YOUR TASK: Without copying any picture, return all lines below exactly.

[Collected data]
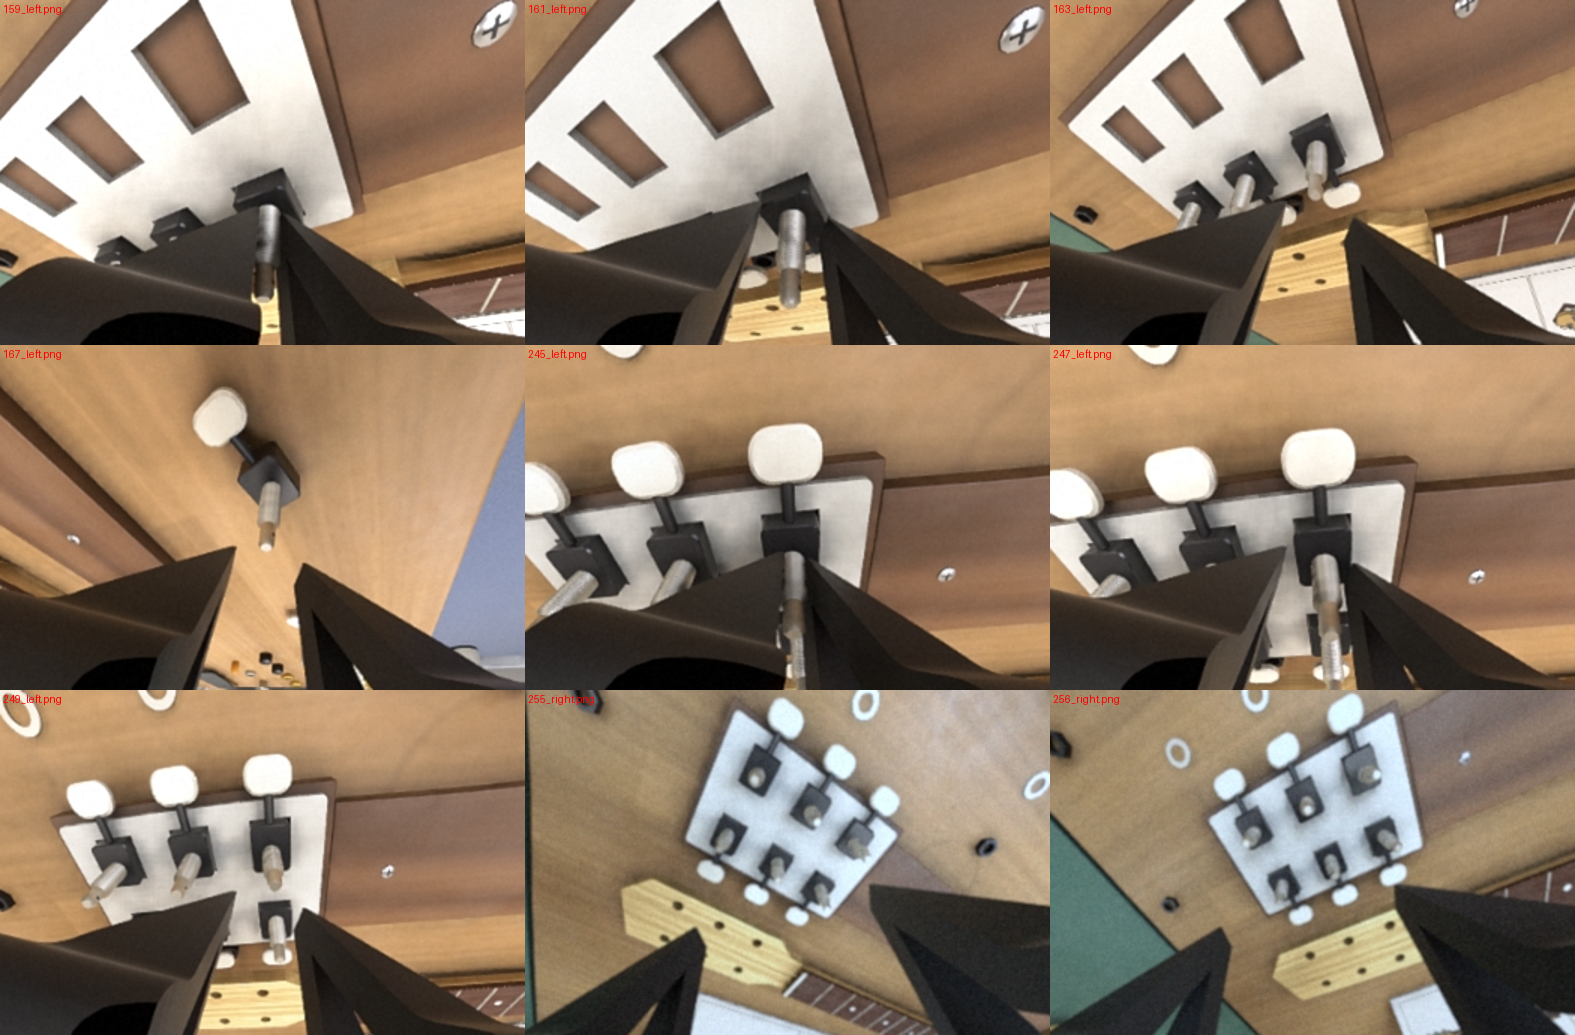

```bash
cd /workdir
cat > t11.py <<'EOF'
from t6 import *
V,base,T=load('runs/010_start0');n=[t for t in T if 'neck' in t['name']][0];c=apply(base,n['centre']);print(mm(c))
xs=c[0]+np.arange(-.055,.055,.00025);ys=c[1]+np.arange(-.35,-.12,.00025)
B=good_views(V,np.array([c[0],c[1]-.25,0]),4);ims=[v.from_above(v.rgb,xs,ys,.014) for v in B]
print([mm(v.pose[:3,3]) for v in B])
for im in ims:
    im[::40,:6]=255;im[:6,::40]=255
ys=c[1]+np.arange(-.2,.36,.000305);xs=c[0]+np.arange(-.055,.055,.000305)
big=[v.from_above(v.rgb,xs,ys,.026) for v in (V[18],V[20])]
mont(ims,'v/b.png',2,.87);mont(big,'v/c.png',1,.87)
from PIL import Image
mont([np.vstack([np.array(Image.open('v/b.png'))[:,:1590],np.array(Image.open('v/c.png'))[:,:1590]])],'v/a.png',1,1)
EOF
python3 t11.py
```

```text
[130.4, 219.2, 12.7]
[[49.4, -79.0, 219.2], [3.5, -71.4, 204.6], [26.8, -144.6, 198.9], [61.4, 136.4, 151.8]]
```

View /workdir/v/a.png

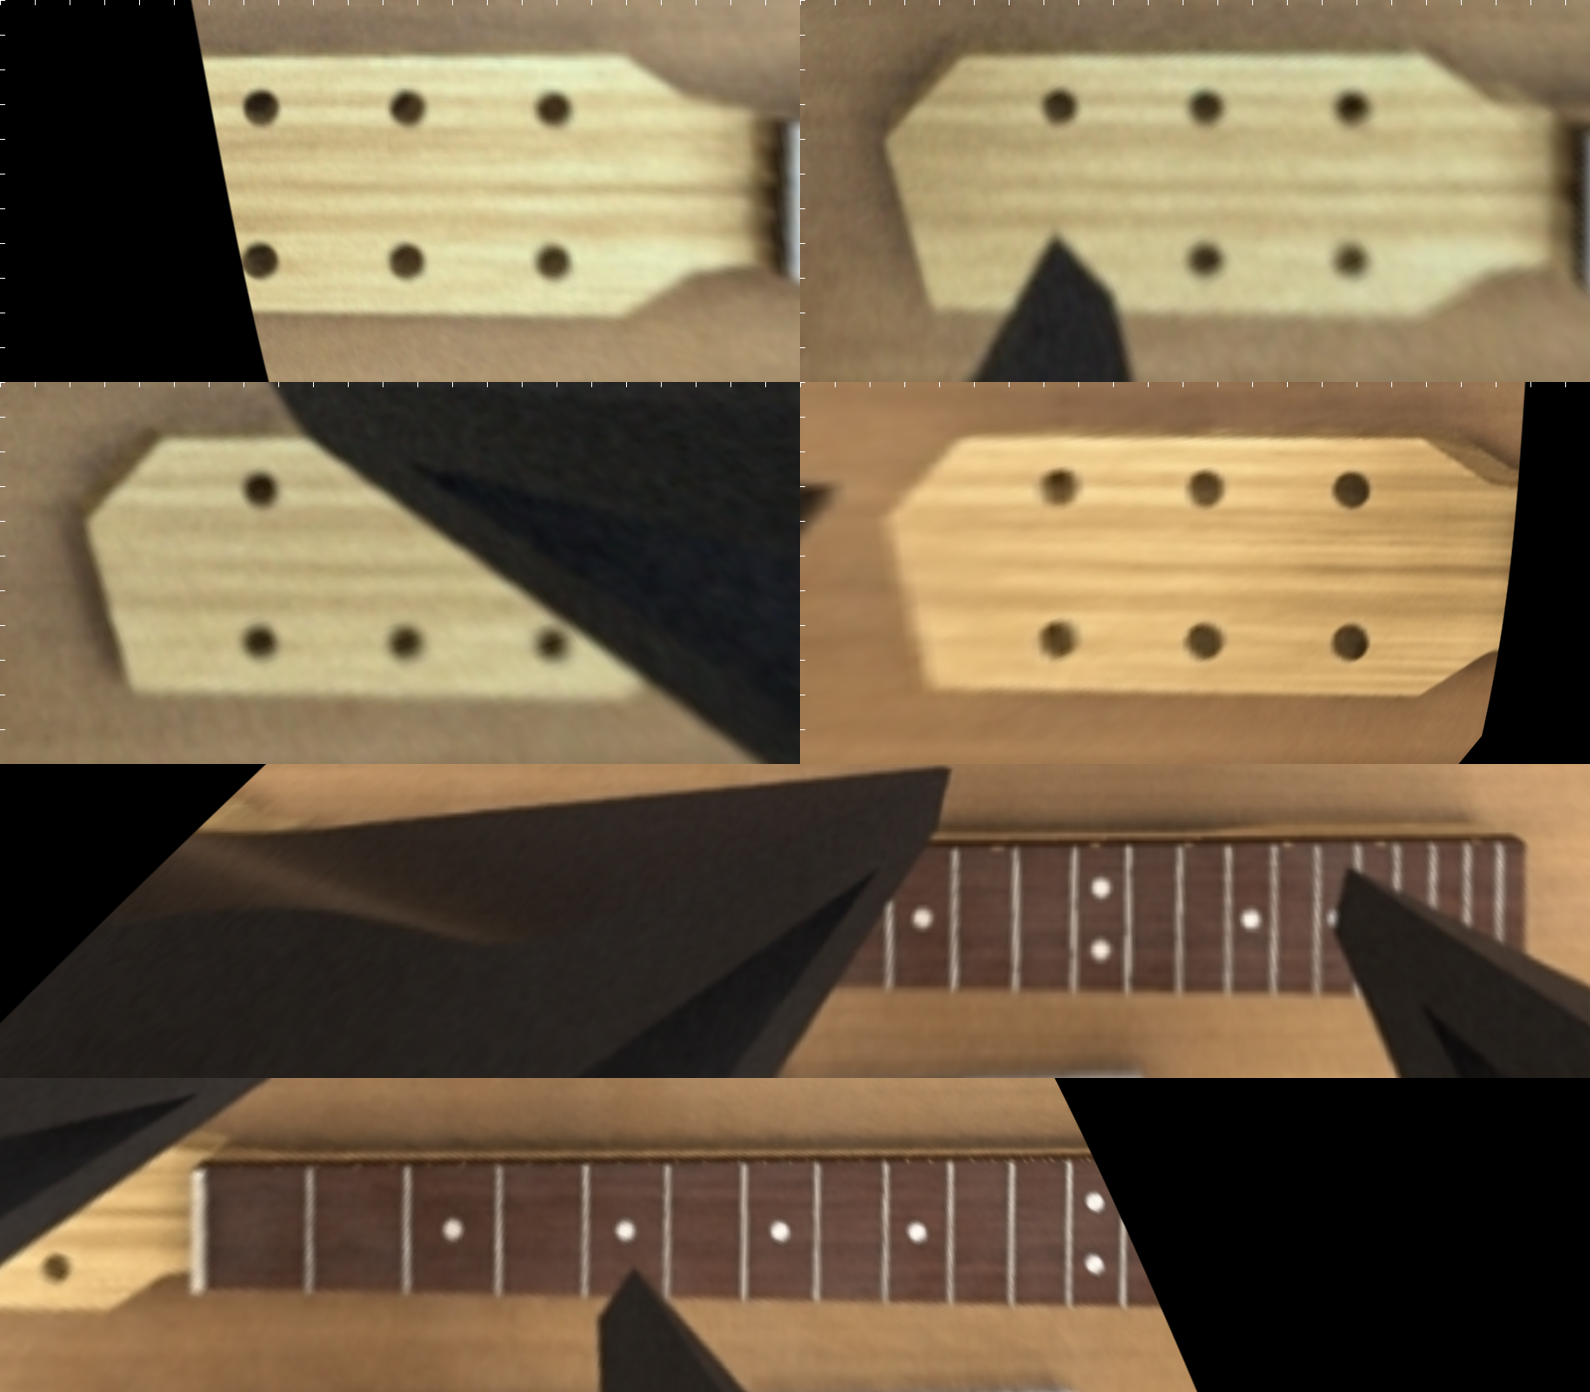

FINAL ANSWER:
```bash
cd /workdir
cat > t11.py <<'EOF'
from t6 import *
V,base,T=load('runs/010_start0');n=[t for t in T if 'neck' in t['name']][0];c=apply(base,n['centre']);print(mm(c))
xs=c[0]+np.arange(-.055,.055,.00025);ys=c[1]+np.arange(-.35,-.12,.00025)
B=good_views(V,np.array([c[0],c[1]-.25,0]),4);ims=[v.from_above(v.rgb,xs,ys,.014) for v in B]
print([mm(v.pose[:3,3]) for v in B])
for im in ims:
    im[::40,:6]=255;im[:6,::40]=255
ys=c[1]+np.arange(-.2,.36,.000305);xs=c[0]+np.arange(-.055,.055,.000305)
big=[v.from_above(v.rgb,xs,ys,.026) for v in (V[18],V[20])]
mont(ims,'v/b.png',2,.87);mont(big,'v/c.png',1,.87)
from PIL import Image
mont([np.vstack([np.array(Image.open('v/b.png'))[:,:1590],np.array(Image.open('v/c.png'))[:,:1590]])],'v/a.png',1,1)
EOF
python3 t11.py
```

```text
[130.4, 219.2, 12.7]
[[49.4, -79.0, 219.2], [3.5, -71.4, 204.6], [26.8, -144.6, 198.9], [61.4, 136.4, 151.8]]
```

View /workdir/v/a.png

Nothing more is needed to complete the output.